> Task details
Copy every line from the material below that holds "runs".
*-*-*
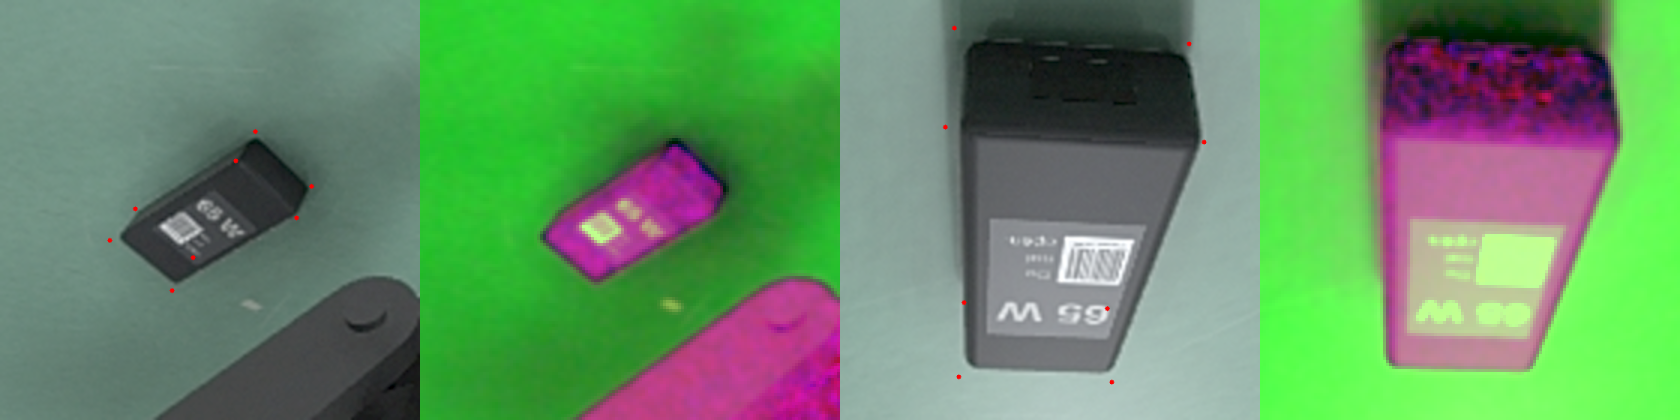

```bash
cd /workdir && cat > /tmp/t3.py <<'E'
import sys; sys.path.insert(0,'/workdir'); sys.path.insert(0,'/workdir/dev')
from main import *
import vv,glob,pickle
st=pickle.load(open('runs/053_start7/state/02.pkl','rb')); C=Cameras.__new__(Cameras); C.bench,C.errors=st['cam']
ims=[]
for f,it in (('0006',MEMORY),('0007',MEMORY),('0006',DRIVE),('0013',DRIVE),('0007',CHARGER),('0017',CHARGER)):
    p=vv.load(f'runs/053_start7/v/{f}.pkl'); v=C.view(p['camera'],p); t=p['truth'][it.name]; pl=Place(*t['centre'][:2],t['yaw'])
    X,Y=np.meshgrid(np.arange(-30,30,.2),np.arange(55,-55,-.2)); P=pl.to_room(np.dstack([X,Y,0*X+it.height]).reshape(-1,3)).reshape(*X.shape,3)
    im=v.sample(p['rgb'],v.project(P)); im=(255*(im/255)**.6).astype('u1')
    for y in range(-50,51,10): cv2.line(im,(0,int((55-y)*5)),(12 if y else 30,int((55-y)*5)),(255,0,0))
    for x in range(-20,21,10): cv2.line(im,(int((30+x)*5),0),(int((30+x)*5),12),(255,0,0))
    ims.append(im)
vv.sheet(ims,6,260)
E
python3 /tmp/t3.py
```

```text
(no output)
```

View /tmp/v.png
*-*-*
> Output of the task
st=pickle.load(open('runs/053_start7/state/02.pkl','rb')); C=Cameras.__new__(Cameras); C.bench,C.errors=st['cam']
    p=vv.load(f'runs/053_start7/v/{f}.pkl'); v=C.view(p['camera'],p); t=p['truth'][it.name]; pl=Place(*t['centre'][:2],t['yaw'])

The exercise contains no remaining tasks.